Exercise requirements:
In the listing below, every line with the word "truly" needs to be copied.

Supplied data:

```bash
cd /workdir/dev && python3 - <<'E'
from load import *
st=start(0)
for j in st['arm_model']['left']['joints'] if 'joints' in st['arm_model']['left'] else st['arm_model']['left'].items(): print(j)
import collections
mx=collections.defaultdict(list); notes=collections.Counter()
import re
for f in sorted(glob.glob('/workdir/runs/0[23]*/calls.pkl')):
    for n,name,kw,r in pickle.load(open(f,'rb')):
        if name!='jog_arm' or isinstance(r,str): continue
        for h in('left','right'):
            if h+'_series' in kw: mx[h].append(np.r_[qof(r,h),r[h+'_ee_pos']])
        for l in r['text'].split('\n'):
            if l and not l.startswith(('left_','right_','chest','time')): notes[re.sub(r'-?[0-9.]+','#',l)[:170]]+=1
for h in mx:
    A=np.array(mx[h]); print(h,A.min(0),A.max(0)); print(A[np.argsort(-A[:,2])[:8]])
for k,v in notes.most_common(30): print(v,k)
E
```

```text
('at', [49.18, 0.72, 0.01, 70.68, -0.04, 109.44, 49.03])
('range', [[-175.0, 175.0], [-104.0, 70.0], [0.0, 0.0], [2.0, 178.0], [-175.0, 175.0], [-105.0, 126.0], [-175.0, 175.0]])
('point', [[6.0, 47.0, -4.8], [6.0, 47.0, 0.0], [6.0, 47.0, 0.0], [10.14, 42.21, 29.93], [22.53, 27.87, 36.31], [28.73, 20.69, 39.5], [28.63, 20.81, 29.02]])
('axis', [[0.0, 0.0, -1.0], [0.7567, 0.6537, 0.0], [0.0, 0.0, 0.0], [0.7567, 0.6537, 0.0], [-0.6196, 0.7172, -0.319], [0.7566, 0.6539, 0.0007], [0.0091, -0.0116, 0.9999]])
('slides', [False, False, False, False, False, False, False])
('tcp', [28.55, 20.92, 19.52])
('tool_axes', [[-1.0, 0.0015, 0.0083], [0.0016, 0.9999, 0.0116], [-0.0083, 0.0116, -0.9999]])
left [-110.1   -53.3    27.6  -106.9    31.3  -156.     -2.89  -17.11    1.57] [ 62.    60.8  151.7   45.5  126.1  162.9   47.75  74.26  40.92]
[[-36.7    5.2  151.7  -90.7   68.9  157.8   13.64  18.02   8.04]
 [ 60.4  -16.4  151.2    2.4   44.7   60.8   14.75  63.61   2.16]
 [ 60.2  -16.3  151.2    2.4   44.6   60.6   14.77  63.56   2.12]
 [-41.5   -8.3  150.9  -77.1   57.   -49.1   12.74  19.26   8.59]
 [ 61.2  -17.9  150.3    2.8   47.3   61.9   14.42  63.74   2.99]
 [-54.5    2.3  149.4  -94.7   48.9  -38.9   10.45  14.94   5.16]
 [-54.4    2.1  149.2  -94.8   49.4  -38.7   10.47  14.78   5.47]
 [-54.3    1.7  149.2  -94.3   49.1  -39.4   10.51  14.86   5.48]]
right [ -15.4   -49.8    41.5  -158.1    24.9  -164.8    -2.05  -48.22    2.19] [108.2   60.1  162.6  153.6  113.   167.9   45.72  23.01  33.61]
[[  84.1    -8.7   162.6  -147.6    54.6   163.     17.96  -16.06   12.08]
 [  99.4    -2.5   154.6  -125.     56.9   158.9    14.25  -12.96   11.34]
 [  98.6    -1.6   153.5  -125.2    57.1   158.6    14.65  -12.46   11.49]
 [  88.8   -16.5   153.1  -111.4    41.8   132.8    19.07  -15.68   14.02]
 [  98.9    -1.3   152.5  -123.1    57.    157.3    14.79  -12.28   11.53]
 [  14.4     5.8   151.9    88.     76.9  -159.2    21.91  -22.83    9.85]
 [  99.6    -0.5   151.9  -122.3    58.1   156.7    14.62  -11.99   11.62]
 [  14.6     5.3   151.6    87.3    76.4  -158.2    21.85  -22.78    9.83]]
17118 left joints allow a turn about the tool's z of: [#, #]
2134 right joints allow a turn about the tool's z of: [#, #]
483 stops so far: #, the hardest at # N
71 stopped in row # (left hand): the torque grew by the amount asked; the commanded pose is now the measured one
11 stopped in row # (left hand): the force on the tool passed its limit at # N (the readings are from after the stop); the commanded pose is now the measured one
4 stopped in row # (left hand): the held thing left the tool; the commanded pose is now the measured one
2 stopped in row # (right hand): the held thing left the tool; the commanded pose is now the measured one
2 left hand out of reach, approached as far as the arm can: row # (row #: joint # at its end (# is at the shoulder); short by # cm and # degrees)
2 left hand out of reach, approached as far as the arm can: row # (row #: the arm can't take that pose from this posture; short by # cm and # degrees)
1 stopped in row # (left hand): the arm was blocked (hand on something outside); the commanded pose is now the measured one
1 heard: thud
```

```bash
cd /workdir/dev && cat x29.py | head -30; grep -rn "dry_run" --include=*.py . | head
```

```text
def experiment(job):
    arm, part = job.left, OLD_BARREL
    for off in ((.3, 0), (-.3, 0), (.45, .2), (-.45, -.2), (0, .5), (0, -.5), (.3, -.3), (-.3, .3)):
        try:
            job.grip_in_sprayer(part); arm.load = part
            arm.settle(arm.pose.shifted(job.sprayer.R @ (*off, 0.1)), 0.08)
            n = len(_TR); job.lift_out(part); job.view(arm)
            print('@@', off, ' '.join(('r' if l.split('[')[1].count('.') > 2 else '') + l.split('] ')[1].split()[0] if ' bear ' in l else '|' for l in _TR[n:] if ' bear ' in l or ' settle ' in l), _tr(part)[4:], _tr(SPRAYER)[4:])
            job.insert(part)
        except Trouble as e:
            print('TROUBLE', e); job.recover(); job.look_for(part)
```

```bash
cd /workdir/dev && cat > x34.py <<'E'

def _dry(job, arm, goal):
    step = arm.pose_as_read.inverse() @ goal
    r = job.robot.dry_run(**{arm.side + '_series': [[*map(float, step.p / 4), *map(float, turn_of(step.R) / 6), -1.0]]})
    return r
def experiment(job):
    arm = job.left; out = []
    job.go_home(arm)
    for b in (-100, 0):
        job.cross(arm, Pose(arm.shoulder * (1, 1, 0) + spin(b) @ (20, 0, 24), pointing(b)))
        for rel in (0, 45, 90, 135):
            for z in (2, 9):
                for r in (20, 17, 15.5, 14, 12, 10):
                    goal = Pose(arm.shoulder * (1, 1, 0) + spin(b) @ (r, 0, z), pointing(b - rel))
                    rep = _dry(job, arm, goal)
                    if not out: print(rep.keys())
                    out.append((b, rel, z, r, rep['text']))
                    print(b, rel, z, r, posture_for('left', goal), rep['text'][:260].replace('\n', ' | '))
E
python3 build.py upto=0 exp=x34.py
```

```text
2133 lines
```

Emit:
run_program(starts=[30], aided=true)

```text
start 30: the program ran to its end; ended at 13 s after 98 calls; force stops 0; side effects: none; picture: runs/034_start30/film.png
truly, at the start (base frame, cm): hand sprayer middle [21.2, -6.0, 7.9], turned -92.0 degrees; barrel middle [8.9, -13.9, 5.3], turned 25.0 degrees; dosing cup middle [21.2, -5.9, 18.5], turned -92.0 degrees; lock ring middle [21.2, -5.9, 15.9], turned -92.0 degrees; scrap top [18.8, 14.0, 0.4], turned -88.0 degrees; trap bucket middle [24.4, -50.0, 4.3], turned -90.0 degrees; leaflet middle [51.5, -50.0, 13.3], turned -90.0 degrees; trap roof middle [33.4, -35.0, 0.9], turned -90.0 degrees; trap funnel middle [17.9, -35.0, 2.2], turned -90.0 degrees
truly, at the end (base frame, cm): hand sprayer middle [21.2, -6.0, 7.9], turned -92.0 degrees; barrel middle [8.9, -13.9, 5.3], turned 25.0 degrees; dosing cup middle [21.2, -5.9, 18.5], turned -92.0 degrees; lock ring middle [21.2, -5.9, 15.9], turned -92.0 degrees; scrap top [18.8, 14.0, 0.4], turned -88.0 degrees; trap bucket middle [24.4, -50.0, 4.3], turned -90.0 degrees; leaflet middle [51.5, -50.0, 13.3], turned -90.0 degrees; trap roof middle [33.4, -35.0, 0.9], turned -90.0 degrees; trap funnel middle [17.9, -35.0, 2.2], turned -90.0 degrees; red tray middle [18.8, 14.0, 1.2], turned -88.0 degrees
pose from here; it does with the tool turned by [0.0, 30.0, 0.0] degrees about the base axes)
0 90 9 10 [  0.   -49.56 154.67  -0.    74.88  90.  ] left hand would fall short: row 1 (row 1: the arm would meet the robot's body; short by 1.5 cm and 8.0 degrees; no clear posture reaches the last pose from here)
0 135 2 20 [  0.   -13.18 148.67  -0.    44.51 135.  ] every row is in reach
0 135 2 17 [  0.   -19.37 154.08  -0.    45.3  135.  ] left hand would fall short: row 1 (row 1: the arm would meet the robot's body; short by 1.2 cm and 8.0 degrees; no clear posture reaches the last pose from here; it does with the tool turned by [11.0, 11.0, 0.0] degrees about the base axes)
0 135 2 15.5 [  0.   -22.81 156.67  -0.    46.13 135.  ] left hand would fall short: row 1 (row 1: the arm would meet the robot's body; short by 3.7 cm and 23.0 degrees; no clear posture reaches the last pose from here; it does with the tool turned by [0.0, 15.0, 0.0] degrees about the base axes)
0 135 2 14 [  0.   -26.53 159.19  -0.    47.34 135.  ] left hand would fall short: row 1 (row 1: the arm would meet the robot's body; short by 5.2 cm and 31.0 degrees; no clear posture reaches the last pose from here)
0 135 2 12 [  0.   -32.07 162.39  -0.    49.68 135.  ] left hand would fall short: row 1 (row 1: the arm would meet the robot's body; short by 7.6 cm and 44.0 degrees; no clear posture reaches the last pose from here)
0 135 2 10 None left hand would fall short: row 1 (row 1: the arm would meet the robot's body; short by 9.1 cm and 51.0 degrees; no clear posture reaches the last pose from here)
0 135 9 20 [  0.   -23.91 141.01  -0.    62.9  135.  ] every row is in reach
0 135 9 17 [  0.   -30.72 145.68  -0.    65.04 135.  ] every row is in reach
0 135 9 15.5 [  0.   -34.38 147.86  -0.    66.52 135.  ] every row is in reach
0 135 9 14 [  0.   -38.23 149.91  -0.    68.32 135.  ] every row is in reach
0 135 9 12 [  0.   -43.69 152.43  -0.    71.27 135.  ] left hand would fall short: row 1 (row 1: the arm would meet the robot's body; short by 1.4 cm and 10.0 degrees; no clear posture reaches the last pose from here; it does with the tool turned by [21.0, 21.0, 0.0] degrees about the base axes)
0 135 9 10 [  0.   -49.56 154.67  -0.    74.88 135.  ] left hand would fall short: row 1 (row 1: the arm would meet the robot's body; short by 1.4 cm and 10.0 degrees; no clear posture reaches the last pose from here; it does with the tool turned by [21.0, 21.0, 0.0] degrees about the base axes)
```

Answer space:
truly, at the start (base frame, cm): hand sprayer middle [21.2, -6.0, 7.9], turned -92.0 degrees; barrel middle [8.9, -13.9, 5.3], turned 25.0 degrees; dosing cup middle [21.2, -5.9, 18.5], turned -92.0 degrees; lock ring middle [21.2, -5.9, 15.9], turned -92.0 degrees; scrap top [18.8, 14.0, 0.4], turned -88.0 degrees; trap bucket middle [24.4, -50.0, 4.3], turned -90.0 degrees; leaflet middle [51.5, -50.0, 13.3], turned -90.0 degrees; trap roof middle [33.4, -35.0, 0.9], turned -90.0 degrees; trap funnel middle [17.9, -35.0, 2.2], turned -90.0 degrees
truly, at the end (base frame, cm): hand sprayer middle [21.2, -6.0, 7.9], turned -92.0 degrees; barrel middle [8.9, -13.9, 5.3], turned 25.0 degrees; dosing cup middle [21.2, -5.9, 18.5], turned -92.0 degrees; lock ring middle [21.2, -5.9, 15.9], turned -92.0 degrees; scrap top [18.8, 14.0, 0.4], turned -88.0 degrees; trap bucket middle [24.4, -50.0, 4.3], turned -90.0 degrees; leaflet middle [51.5, -50.0, 13.3], turned -90.0 degrees; trap roof middle [33.4, -35.0, 0.9], turned -90.0 degrees; trap funnel middle [17.9, -35.0, 2.2], turned -90.0 degrees; red tray middle [18.8, 14.0, 1.2], turned -88.0 degrees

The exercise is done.